1. The biogenesis of the two vesicles. Ectosomes are generated directly from the plasma membrane, the exosomes, accumulated within the multivesicular bodies, are released upon exocytosis of the latter organelles.

2. The dissolution/navigation of the two types of extracellular vesicles.

3. Their fusion with specific target cells.

4. Their accumulation in the serum and urine. The conclusion emphasizes the relevance of ectosomes and exosomes in physiological and also pathological processes. The physiological processes include the expansion of the functional cell space; the concentration of specific components in the ectosome/exosome membranes, distinct from the plasma and multivesicular body membranes; the concentration of content molecules (proteins, RNAs and also DNA sequences) with respect to the cytosol; the external fusions with target cells. Among the pathological processes are the diagnoses of cancers and of other diseases.


Biogenesis of vesicles; Dissolution; Fusion with target cells; Accumulation in the serum and urine; Specificity of ectosome/exosome membranes; Specificity of vesicle content


Discussions about the two types of extracellular vesicles, ectosomes and exosomes, are now very popular in cell biology.
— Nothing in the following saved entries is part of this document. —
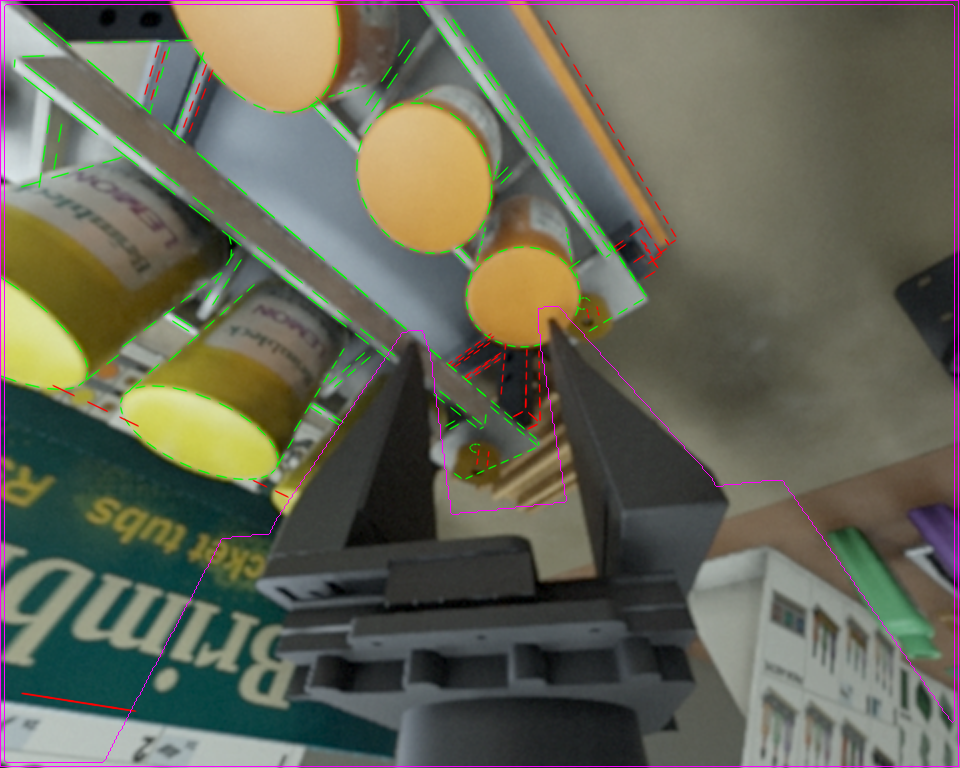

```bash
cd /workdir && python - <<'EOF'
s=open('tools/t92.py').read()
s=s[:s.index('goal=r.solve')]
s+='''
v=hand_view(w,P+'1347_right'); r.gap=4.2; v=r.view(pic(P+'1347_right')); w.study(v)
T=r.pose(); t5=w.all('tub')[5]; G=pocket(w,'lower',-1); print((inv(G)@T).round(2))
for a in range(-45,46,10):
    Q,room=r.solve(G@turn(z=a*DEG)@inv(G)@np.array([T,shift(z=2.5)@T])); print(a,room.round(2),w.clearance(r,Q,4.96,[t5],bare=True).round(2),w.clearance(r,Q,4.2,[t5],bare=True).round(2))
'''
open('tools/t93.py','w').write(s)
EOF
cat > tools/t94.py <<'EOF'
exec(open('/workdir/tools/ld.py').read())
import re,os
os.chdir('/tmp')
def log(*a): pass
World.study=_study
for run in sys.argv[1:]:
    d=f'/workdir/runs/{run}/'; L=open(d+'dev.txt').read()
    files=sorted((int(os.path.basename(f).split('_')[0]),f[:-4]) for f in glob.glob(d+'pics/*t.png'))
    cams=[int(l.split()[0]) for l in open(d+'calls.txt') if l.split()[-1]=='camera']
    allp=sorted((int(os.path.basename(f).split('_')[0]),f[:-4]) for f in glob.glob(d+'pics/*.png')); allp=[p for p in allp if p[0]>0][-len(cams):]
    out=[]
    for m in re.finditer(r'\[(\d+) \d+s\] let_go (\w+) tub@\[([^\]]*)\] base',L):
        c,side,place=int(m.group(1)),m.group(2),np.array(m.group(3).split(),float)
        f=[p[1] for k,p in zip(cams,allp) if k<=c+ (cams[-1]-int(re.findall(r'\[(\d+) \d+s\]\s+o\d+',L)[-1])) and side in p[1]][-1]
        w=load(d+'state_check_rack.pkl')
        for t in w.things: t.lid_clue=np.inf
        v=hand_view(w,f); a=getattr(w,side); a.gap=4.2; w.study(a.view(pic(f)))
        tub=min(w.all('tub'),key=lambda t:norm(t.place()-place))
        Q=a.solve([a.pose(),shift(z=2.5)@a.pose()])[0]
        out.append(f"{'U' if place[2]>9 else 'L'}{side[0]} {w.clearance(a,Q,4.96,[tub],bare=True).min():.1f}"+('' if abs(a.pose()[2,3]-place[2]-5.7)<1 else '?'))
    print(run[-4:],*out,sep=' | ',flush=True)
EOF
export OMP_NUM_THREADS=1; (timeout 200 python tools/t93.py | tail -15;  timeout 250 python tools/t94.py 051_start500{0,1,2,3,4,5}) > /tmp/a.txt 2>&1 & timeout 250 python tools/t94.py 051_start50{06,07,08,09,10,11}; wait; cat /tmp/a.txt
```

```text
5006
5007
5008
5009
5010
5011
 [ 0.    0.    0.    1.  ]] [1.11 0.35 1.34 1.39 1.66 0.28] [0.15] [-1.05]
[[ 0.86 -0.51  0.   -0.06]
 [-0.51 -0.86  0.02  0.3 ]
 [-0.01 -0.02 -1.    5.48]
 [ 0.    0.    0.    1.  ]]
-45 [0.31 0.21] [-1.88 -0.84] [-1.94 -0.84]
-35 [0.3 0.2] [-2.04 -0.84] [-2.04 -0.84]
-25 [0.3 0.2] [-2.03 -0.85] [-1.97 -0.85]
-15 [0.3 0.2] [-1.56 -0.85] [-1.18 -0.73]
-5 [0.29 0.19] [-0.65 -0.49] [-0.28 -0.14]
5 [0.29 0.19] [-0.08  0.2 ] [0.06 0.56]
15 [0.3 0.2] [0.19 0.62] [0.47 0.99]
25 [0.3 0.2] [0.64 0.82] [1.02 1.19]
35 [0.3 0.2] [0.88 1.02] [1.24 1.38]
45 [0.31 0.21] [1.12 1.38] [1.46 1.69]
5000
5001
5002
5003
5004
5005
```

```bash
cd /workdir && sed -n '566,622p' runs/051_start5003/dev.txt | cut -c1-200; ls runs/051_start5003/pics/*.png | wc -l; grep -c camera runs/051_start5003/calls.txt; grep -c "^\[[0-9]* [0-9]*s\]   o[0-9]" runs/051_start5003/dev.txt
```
The definition of these vesicles is however still debated. Their distinct origin, i.e., the generation of ectosomes by shedding of the cell surface membrane, of exosomes by exocytosis of multivesicular bodies (MVBs), proposed first in 1999 [2], is now generally accepted. However, other properties of the two types of vesicles, such as their size, protein specificity, mechanisms of generation and many others, are still debated. Disagreements depend not only on the conflicting findings of various laboratories, but also on the nomenclature used for the two types of vesicles, that has changed repeatedly during the years.

The name exosomes, that from 2000 indicates the vesicles trapped within, and released from MVBs [3], had been employed from 1987 to define vesicles released from the surface of reticulocytes during their maturation [4]. The vesicles released from the cell surface, referred to as ectosomes from 1997 [5], had been, and still are, indicated with other names: nanoparticles, microparticles and microvesicles; shedding vesicles and shedding bodies; exovesicles and even secretory vesicles and oncosomes.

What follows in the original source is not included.